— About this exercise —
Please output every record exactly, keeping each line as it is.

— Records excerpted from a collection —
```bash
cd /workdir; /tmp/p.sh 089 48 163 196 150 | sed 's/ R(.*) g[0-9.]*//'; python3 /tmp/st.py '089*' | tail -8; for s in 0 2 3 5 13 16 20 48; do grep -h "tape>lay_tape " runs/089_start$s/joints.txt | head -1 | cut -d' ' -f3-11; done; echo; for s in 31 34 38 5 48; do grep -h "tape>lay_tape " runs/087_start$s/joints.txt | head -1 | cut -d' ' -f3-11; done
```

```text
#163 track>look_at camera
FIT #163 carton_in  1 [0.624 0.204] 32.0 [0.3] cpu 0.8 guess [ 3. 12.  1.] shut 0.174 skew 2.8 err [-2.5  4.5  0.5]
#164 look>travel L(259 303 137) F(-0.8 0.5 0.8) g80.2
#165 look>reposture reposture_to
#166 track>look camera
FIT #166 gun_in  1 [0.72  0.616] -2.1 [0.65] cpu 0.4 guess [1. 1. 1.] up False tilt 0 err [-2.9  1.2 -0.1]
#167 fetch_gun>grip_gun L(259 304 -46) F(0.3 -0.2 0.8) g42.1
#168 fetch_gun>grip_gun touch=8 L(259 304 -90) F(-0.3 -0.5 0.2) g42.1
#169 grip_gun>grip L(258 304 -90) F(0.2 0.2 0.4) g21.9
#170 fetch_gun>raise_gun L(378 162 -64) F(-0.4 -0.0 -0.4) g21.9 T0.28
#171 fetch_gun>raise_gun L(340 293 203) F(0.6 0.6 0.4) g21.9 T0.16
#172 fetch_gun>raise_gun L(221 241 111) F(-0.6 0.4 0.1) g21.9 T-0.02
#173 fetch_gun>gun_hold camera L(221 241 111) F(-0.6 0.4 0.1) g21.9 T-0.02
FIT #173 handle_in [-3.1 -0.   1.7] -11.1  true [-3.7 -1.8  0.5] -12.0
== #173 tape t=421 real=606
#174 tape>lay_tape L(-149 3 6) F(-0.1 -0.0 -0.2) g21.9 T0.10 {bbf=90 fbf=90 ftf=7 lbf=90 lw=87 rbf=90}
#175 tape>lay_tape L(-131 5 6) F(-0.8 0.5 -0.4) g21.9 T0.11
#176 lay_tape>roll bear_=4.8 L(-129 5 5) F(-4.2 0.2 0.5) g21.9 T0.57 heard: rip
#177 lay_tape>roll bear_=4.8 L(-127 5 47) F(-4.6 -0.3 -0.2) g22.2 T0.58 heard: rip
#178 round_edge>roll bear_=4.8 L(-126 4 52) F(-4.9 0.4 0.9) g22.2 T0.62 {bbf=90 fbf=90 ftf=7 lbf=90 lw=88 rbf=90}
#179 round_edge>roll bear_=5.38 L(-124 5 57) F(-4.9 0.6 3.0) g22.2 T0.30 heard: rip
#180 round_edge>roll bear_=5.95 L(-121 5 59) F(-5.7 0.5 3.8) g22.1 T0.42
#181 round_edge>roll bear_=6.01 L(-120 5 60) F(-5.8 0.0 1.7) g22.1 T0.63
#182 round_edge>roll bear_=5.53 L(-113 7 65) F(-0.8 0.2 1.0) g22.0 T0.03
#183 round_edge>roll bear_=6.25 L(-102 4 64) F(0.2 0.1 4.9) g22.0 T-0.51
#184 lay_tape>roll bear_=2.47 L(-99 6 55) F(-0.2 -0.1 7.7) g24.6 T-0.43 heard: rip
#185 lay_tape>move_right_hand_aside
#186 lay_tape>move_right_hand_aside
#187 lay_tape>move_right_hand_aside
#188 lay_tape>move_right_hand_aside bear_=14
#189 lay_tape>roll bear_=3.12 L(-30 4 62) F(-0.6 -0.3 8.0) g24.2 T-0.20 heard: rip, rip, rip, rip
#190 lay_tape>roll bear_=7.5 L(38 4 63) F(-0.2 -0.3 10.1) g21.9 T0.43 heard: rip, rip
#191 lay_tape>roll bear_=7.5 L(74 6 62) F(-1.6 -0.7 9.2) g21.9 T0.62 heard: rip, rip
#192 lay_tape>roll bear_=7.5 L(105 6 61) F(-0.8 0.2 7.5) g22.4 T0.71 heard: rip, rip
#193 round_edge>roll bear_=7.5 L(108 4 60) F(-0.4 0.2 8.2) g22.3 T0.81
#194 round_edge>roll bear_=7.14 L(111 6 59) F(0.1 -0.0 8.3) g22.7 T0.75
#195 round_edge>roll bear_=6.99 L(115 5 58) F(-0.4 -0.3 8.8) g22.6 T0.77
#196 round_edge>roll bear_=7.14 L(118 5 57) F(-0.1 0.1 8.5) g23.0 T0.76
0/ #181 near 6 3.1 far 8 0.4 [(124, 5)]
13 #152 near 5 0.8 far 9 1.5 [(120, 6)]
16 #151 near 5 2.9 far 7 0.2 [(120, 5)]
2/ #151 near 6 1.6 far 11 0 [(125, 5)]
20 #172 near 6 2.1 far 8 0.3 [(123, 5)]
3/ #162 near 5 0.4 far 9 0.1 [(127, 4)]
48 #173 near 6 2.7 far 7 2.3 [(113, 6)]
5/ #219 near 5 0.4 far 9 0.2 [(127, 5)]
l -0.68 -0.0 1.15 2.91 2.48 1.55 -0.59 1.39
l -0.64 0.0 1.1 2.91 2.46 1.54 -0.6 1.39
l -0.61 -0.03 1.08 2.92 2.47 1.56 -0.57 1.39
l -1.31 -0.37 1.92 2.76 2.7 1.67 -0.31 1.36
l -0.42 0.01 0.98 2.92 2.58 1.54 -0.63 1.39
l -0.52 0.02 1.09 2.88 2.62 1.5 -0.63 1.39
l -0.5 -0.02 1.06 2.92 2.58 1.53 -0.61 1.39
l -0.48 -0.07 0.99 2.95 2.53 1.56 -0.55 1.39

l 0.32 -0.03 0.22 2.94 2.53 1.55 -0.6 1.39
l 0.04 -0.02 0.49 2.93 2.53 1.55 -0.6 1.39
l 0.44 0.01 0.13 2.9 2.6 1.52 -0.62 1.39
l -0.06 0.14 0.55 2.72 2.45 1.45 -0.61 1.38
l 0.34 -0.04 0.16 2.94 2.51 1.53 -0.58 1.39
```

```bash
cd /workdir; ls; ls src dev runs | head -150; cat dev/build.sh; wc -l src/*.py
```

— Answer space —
```bash
cd /workdir; /tmp/p.sh 089 48 163 196 150 | sed 's/ R(.*) g[0-9.]*//'; python3 /tmp/st.py '089*' | tail -8; for s in 0 2 3 5 13 16 20 48; do grep -h "tape>lay_tape " runs/089_start$s/joints.txt | head -1 | cut -d' ' -f3-11; done; echo; for s in 31 34 38 5 48; do grep -h "tape>lay_tape " runs/087_start$s/joints.txt | head -1 | cut -d' ' -f3-11; done
```

```text
#163 track>look_at camera
FIT #163 carton_in  1 [0.624 0.204] 32.0 [0.3] cpu 0.8 guess [ 3. 12.  1.] shut 0.174 skew 2.8 err [-2.5  4.5  0.5]
#164 look>travel L(259 303 137) F(-0.8 0.5 0.8) g80.2
#165 look>reposture reposture_to
#166 track>look camera
FIT #166 gun_in  1 [0.72  0.616] -2.1 [0.65] cpu 0.4 guess [1. 1. 1.] up False tilt 0 err [-2.9  1.2 -0.1]
#167 fetch_gun>grip_gun L(259 304 -46) F(0.3 -0.2 0.8) g42.1
#168 fetch_gun>grip_gun touch=8 L(259 304 -90) F(-0.3 -0.5 0.2) g42.1
#169 grip_gun>grip L(258 304 -90) F(0.2 0.2 0.4) g21.9
#170 fetch_gun>raise_gun L(378 162 -64) F(-0.4 -0.0 -0.4) g21.9 T0.28
#171 fetch_gun>raise_gun L(340 293 203) F(0.6 0.6 0.4) g21.9 T0.16
#172 fetch_gun>raise_gun L(221 241 111) F(-0.6 0.4 0.1) g21.9 T-0.02
#173 fetch_gun>gun_hold camera L(221 241 111) F(-0.6 0.4 0.1) g21.9 T-0.02
FIT #173 handle_in [-3.1 -0.   1.7] -11.1  true [-3.7 -1.8  0.5] -12.0
== #173 tape t=421 real=606
#174 tape>lay_tape L(-149 3 6) F(-0.1 -0.0 -0.2) g21.9 T0.10 {bbf=90 fbf=90 ftf=7 lbf=90 lw=87 rbf=90}
#175 tape>lay_tape L(-131 5 6) F(-0.8 0.5 -0.4) g21.9 T0.11
#176 lay_tape>roll bear_=4.8 L(-129 5 5) F(-4.2 0.2 0.5) g21.9 T0.57 heard: rip
#177 lay_tape>roll bear_=4.8 L(-127 5 47) F(-4.6 -0.3 -0.2) g22.2 T0.58 heard: rip
#178 round_edge>roll bear_=4.8 L(-126 4 52) F(-4.9 0.4 0.9) g22.2 T0.62 {bbf=90 fbf=90 ftf=7 lbf=90 lw=88 rbf=90}
#179 round_edge>roll bear_=5.38 L(-124 5 57) F(-4.9 0.6 3.0) g22.2 T0.30 heard: rip
#180 round_edge>roll bear_=5.95 L(-121 5 59) F(-5.7 0.5 3.8) g22.1 T0.42
#181 round_edge>roll bear_=6.01 L(-120 5 60) F(-5.8 0.0 1.7) g22.1 T0.63
#182 round_edge>roll bear_=5.53 L(-113 7 65) F(-0.8 0.2 1.0) g22.0 T0.03
#183 round_edge>roll bear_=6.25 L(-102 4 64) F(0.2 0.1 4.9) g22.0 T-0.51
#184 lay_tape>roll bear_=2.47 L(-99 6 55) F(-0.2 -0.1 7.7) g24.6 T-0.43 heard: rip
#185 lay_tape>move_right_hand_aside
#186 lay_tape>move_right_hand_aside
#187 lay_tape>move_right_hand_aside
#188 lay_tape>move_right_hand_aside bear_=14
#189 lay_tape>roll bear_=3.12 L(-30 4 62) F(-0.6 -0.3 8.0) g24.2 T-0.20 heard: rip, rip, rip, rip
#190 lay_tape>roll bear_=7.5 L(38 4 63) F(-0.2 -0.3 10.1) g21.9 T0.43 heard: rip, rip
#191 lay_tape>roll bear_=7.5 L(74 6 62) F(-1.6 -0.7 9.2) g21.9 T0.62 heard: rip, rip
#192 lay_tape>roll bear_=7.5 L(105 6 61) F(-0.8 0.2 7.5) g22.4 T0.71 heard: rip, rip
#193 round_edge>roll bear_=7.5 L(108 4 60) F(-0.4 0.2 8.2) g22.3 T0.81
#194 round_edge>roll bear_=7.14 L(111 6 59) F(0.1 -0.0 8.3) g22.7 T0.75
#195 round_edge>roll bear_=6.99 L(115 5 58) F(-0.4 -0.3 8.8) g22.6 T0.77
#196 round_edge>roll bear_=7.14 L(118 5 57) F(-0.1 0.1 8.5) g23.0 T0.76
0/ #181 near 6 3.1 far 8 0.4 [(124, 5)]
13 #152 near 5 0.8 far 9 1.5 [(120, 6)]
16 #151 near 5 2.9 far 7 0.2 [(120, 5)]
2/ #151 near 6 1.6 far 11 0 [(125, 5)]
20 #172 near 6 2.1 far 8 0.3 [(123, 5)]
3/ #162 near 5 0.4 far 9 0.1 [(127, 4)]
48 #173 near 6 2.7 far 7 2.3 [(113, 6)]
5/ #219 near 5 0.4 far 9 0.2 [(127, 5)]
l -0.68 -0.0 1.15 2.91 2.48 1.55 -0.59 1.39
l -0.64 0.0 1.1 2.91 2.46 1.54 -0.6 1.39
l -0.61 -0.03 1.08 2.92 2.47 1.56 -0.57 1.39
l -1.31 -0.37 1.92 2.76 2.7 1.67 -0.31 1.36
l -0.42 0.01 0.98 2.92 2.58 1.54 -0.63 1.39
l -0.52 0.02 1.09 2.88 2.62 1.5 -0.63 1.39
l -0.5 -0.02 1.06 2.92 2.58 1.53 -0.61 1.39
l -0.48 -0.07 0.99 2.95 2.53 1.56 -0.55 1.39

l 0.32 -0.03 0.22 2.94 2.53 1.55 -0.6 1.39
l 0.04 -0.02 0.49 2.93 2.53 1.55 -0.6 1.39
l 0.44 0.01 0.13 2.9 2.6 1.52 -0.62 1.39
l -0.06 0.14 0.55 2.72 2.45 1.45 -0.61 1.38
l 0.34 -0.04 0.16 2.94 2.51 1.53 -0.58 1.39
```

```bash
cd /workdir; ls; ls src dev runs | head -150; cat dev/build.sh; wc -l src/*.py
```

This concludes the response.